WESTBROOK – The only thing missing from the exterior photos of this very cool house is maybe a new Opel GT or a Ford Torino in the carport. Those models were introduced in 1968, the year this home was built; and one can imagine that its (locally) novel design must have attracted a fair amount of comment in this pleasant neighborhood of mostly older homes.

Today, the property is still commanding attention. It hit the market and the MLS in late afternoon on Sunday, April 12, and within an hour a broker was urgently requesting a showing. Seeing the property that evening, the broker’s client made an offer.

So did five other buyers who saw the house in the next two days. Others who attended the 20 showings did not submit offers because the house was as good as sold.
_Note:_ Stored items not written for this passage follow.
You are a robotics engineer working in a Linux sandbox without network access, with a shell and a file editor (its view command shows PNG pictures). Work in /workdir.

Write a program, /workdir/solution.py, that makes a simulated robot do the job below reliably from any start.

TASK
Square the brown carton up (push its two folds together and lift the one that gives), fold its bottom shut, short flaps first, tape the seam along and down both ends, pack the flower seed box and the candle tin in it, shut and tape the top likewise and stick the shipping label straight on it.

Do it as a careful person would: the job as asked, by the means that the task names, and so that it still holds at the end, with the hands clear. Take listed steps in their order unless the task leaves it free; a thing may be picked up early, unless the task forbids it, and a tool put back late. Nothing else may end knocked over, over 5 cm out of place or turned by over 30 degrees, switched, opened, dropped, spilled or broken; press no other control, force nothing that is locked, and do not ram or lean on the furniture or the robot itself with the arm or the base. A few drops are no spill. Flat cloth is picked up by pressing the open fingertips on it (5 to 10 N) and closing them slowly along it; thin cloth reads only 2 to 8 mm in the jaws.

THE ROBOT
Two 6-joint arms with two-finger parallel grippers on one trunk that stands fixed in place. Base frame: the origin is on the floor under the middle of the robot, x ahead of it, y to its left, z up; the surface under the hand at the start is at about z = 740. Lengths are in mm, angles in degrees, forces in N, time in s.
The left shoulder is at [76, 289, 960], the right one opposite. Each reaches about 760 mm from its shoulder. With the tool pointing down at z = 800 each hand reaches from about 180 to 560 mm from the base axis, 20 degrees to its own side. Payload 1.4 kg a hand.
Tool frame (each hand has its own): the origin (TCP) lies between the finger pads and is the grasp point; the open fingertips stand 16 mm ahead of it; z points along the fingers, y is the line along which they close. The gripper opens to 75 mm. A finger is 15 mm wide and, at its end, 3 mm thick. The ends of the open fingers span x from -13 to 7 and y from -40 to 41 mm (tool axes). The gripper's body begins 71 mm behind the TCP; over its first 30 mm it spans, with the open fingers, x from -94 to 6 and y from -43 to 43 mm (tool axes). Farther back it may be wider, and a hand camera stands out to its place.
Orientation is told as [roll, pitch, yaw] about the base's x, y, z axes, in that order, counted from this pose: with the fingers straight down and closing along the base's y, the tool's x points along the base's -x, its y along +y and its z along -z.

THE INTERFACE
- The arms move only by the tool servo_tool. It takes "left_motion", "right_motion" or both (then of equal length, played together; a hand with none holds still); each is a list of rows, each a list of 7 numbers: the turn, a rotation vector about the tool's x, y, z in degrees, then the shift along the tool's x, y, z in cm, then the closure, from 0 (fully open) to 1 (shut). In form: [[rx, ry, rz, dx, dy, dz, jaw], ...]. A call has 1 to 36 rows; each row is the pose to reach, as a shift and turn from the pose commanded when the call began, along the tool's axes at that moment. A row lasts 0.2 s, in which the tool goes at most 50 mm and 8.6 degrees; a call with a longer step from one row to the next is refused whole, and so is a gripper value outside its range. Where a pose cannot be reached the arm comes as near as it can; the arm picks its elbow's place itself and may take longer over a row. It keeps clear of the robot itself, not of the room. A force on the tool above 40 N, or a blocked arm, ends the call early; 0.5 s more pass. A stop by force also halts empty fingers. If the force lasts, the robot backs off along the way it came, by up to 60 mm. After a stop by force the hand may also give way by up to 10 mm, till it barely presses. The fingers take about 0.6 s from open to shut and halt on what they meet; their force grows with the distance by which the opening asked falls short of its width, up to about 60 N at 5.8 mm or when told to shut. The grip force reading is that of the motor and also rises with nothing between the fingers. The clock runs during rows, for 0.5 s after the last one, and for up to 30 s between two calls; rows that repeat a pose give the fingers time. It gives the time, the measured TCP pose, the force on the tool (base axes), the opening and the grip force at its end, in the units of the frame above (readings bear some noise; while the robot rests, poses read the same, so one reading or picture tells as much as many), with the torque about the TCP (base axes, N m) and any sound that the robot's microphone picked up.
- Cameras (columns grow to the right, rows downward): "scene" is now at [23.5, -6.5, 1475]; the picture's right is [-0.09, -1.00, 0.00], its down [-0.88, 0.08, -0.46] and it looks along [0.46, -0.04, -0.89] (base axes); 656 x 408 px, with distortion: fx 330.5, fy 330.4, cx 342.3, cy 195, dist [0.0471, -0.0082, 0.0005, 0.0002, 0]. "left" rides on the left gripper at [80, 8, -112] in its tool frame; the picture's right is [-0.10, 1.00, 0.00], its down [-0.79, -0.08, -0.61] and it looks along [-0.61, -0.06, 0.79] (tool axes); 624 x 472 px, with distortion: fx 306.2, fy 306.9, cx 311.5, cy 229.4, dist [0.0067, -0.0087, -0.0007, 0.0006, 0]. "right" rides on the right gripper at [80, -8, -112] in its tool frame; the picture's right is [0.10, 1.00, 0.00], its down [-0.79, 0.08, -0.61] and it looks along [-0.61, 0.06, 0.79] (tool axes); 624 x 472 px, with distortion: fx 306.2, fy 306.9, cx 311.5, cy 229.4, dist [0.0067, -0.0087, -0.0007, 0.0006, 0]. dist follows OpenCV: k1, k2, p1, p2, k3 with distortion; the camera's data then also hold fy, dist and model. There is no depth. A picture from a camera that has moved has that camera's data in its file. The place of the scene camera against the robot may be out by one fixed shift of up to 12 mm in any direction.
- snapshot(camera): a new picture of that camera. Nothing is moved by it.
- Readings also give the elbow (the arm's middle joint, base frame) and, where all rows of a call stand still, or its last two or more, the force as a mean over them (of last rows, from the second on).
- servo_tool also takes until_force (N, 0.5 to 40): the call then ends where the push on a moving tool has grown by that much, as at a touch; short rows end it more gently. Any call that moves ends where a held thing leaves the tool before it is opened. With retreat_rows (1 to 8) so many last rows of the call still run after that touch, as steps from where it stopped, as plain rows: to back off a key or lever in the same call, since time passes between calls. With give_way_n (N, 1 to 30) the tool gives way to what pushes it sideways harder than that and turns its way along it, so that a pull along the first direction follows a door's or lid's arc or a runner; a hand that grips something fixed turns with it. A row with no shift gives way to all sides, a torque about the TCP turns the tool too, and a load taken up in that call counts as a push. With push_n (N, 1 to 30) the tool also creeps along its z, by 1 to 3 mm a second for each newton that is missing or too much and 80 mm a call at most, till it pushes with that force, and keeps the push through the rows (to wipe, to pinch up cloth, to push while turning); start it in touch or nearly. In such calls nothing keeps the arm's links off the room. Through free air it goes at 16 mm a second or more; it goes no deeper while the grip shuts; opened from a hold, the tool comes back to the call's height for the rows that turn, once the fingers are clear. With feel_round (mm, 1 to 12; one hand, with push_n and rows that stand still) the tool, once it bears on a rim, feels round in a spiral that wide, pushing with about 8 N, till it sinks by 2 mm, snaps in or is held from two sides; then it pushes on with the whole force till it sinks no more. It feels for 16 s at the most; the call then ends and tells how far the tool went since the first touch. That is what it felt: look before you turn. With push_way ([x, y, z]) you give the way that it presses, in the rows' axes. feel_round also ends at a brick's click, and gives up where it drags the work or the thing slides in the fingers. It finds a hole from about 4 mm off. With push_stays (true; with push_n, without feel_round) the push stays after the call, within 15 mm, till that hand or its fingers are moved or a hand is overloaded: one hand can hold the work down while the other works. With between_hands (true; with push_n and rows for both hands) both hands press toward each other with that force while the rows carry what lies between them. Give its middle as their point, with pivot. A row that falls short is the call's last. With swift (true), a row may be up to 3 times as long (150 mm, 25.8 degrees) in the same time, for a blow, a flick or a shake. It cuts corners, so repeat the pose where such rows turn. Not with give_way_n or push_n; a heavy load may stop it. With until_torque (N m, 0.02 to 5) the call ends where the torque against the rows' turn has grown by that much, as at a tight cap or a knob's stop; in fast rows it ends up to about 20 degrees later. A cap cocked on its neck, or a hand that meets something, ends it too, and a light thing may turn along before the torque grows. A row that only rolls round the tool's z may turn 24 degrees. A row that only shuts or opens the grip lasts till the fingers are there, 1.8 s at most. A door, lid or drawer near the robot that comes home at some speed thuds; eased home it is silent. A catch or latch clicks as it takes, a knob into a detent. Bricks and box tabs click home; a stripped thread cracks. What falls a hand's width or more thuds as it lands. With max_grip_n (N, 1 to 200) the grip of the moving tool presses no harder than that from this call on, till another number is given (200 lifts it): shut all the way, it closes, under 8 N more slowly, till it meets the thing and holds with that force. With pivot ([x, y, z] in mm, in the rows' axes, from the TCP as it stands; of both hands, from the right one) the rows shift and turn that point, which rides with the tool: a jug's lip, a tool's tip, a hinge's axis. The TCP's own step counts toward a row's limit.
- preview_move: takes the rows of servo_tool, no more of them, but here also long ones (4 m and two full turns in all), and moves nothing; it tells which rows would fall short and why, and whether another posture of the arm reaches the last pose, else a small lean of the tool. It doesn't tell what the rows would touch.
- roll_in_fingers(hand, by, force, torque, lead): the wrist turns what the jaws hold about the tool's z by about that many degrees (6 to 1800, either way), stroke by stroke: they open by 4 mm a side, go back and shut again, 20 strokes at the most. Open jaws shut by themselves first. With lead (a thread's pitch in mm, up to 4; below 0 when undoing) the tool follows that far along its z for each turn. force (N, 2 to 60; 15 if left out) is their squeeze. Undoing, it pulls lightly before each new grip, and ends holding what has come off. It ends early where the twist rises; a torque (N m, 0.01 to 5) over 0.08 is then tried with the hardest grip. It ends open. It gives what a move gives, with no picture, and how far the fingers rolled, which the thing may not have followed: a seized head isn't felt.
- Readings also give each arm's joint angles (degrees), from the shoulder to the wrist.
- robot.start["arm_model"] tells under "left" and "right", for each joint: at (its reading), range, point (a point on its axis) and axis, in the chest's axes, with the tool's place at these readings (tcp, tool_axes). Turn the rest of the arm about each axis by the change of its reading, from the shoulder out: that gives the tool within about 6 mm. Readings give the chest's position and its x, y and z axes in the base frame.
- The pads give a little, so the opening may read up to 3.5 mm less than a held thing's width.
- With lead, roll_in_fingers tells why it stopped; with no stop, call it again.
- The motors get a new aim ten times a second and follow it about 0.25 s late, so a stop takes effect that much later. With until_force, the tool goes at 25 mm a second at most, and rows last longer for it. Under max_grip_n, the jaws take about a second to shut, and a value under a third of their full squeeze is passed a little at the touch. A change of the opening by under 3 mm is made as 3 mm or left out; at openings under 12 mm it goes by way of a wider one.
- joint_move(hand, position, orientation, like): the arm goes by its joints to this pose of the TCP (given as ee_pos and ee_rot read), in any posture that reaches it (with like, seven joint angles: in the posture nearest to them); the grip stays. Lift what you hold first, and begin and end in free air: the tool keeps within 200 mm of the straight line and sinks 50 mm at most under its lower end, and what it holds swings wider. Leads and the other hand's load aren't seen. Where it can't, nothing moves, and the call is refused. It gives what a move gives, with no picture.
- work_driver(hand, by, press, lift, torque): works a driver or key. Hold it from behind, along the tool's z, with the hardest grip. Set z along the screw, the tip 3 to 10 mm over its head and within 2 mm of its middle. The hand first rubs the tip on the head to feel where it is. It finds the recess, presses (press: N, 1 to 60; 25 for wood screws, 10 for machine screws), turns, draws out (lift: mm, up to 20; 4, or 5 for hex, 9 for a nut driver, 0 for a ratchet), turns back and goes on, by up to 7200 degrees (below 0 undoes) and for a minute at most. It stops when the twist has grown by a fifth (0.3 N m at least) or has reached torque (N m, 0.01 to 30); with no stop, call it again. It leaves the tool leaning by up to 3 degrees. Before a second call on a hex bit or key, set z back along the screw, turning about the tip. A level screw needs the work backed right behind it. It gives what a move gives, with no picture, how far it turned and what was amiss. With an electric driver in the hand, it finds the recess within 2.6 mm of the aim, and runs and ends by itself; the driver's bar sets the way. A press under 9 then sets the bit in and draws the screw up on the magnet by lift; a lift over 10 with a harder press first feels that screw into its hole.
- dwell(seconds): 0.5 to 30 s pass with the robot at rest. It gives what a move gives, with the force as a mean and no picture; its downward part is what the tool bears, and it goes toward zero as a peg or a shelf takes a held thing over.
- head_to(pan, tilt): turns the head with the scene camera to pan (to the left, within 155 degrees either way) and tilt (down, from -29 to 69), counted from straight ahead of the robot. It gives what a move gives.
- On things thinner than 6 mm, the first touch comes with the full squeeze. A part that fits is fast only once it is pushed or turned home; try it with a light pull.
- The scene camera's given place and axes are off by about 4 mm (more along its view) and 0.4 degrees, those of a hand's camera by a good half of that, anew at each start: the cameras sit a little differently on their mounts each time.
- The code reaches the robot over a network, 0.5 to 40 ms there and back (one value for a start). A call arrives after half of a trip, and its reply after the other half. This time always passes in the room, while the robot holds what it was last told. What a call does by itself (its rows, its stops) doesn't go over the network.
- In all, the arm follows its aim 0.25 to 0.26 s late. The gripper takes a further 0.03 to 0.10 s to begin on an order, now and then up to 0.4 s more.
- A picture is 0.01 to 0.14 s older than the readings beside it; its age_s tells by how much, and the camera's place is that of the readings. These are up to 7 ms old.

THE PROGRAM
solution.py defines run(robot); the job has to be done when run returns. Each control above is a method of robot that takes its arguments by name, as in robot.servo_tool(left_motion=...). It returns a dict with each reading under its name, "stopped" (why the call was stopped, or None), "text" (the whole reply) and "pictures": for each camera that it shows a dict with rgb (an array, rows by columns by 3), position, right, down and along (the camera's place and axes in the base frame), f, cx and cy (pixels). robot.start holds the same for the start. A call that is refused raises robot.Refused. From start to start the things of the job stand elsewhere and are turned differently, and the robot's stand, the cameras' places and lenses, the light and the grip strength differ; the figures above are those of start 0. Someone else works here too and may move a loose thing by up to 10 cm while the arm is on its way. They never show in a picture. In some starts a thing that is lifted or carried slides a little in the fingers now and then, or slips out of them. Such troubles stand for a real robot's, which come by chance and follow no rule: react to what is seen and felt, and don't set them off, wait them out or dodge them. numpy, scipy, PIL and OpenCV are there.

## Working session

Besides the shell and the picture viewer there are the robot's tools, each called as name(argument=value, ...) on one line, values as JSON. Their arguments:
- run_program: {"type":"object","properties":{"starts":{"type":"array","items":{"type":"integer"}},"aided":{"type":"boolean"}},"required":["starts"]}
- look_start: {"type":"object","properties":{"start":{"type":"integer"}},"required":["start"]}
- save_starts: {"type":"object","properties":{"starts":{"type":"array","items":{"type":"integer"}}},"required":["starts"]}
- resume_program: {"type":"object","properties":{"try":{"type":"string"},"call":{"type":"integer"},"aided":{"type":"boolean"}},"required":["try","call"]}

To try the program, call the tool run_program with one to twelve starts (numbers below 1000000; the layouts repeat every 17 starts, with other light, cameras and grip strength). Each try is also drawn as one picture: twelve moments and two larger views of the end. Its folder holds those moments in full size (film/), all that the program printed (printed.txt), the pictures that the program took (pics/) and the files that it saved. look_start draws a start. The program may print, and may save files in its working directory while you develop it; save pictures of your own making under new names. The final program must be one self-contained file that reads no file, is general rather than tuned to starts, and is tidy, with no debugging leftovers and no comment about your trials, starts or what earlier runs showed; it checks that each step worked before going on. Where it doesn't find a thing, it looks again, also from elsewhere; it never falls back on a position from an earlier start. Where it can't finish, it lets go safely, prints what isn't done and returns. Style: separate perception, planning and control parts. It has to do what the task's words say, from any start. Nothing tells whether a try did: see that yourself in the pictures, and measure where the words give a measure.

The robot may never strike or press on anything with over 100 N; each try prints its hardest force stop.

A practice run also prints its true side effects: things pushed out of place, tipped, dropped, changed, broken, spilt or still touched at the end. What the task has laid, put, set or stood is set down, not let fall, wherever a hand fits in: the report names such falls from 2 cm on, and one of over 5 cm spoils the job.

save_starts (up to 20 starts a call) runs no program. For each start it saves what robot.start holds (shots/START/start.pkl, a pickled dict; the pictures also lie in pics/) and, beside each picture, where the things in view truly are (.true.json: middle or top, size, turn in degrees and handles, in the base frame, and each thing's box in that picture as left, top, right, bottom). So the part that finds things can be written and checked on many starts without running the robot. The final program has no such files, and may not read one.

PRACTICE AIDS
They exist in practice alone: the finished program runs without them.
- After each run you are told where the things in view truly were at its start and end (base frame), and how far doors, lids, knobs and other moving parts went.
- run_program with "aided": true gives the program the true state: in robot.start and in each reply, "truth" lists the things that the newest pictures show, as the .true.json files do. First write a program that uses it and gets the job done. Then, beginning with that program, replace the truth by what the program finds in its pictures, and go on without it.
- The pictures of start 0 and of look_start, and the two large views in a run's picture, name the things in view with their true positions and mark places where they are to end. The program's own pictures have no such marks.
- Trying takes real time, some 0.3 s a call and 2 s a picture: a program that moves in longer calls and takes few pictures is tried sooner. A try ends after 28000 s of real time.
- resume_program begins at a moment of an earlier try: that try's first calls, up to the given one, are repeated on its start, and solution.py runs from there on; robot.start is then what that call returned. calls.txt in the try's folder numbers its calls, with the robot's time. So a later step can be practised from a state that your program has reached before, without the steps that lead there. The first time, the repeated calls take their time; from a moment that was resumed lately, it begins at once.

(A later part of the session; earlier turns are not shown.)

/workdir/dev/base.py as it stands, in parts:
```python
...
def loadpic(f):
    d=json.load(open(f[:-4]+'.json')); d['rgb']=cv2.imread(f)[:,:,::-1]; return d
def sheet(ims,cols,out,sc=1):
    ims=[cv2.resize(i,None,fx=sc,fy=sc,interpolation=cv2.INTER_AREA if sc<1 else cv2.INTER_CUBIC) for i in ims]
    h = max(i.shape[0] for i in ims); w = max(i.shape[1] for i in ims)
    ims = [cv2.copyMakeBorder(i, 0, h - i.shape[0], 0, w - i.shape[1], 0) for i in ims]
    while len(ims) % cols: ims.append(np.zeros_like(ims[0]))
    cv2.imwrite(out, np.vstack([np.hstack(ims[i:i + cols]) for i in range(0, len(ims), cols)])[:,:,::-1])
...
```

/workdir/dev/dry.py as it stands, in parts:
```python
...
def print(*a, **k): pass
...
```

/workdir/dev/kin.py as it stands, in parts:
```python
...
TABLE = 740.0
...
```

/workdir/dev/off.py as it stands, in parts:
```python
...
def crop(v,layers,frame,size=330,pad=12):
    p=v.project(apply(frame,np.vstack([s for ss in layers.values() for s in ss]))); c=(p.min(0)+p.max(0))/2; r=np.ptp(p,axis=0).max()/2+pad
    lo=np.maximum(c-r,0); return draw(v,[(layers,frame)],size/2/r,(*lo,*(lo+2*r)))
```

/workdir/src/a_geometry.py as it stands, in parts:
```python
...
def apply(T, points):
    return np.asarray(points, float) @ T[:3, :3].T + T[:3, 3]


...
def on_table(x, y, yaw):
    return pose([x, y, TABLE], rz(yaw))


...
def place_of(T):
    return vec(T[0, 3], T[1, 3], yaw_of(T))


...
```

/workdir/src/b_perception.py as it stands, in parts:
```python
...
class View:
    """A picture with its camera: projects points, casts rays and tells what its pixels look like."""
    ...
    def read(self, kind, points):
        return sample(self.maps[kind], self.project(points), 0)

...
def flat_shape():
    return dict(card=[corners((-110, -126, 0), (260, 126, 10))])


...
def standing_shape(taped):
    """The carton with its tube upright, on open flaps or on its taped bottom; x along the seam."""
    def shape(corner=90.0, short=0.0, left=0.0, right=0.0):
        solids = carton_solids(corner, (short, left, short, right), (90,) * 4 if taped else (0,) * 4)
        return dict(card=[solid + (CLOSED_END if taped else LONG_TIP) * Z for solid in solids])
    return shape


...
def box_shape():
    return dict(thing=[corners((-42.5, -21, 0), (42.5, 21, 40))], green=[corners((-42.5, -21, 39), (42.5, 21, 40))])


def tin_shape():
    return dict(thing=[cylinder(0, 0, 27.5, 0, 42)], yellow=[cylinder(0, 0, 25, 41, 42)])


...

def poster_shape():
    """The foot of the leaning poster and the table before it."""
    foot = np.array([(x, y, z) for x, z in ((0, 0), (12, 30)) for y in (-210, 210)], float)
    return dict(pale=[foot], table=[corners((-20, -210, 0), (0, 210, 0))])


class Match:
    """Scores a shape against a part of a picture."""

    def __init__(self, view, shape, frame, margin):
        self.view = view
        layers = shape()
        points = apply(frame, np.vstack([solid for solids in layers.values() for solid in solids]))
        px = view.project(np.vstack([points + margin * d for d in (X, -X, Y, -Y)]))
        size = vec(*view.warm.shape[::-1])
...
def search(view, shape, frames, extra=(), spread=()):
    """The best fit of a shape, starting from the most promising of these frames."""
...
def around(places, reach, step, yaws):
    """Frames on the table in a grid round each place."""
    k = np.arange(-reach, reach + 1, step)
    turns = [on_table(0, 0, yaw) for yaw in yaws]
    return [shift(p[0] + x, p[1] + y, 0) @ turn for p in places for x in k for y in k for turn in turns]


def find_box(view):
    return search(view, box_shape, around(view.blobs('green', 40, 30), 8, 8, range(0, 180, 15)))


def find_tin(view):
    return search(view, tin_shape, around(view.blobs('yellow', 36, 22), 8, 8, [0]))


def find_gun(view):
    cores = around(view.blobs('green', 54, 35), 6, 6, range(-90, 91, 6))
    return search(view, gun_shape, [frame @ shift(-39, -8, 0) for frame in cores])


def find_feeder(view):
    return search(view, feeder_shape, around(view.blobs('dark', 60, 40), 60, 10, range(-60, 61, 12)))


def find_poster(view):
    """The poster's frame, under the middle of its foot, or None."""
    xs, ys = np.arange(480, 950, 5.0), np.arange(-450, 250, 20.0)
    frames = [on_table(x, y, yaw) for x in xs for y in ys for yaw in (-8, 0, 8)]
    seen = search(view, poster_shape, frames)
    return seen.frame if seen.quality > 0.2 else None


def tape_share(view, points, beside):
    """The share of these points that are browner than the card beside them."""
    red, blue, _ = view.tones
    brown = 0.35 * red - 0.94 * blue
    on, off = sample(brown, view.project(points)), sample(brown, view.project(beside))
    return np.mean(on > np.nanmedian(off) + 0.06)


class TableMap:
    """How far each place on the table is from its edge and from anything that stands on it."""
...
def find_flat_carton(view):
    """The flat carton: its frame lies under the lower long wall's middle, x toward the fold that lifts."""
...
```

Why the fuss? As always, asking price – just $175,000 – was a huge factor, as was the location/neighborhood.

But above all, the home’s period character drew buyers, said Diane Maines, marketing director for listing brokers Jason Miller and Bridget King of The Maine Real Estate Network.

“On the West Coast, this style of house – called ‘mid-century-modern’ – has been increasingly popular the past few years,” Maines said.

“But in Maine, the phenomenon is relatively new, and of course there is very little inventory in this style and with the same kind of retro appeal.”

Enhancing that appeal is the home’s condition, Maines emphasized.

“We see so many older homes to which successive owners have made big changes over the years. This is a rare example of a (three-owner) vintage home that’s been very well preserved as well as maintained, exactly as it was designed and built. The only exception would be kitchen appliances that have needed to be replaced.

“Not that long ago, people would have dismissed the house as dated. Now, tons of people gravitate to the retro charm.”

As examples, Maines points to the Chiclets-size tiles in the main-level full bath and the kitchen and laundry room backsplashes, all in pristine condition. There’s a wonderful variety of light fixtures. Woodwork is high-grade (as is even the faux-wood paneling) and unblemished by day-to-day family life; closet doors are as unmarked as the ceiling beams. Rugs, too, are spotless.

The first floor of the 1,638-square-foot home provides two bedrooms (note the lighted, cedar, triple-closet in the master); bath; laundry;  and an open-plan main living area that extends from kitchen through dining and living spaces, all extra-bright thanks to large windows and southeasterly orientation. Look closely and you can see glitter amid the patterns of the textured ceiling.

Most of the daylight downstairs is finished as a guest suite: bedroom, bath, and a big, open living/entertaining room with bar and built-ins and kitchenette. And paneling.

For now, anyway, fabric decor is perfectly suited to the era. Efficiency, in the form of a newer Buderus boiler and a new, rubberized roof, has moved into the 21st century.

The 10,000-square-foot lot features mature shrubs including hollies; a great, stone fireplace for cooking, out back; and a large shed for storing mower and other garden tools.

Next door at the corner, a double lot’s expanse of lawn provides a wonderful green buffer. Exactly as it has done since 1968.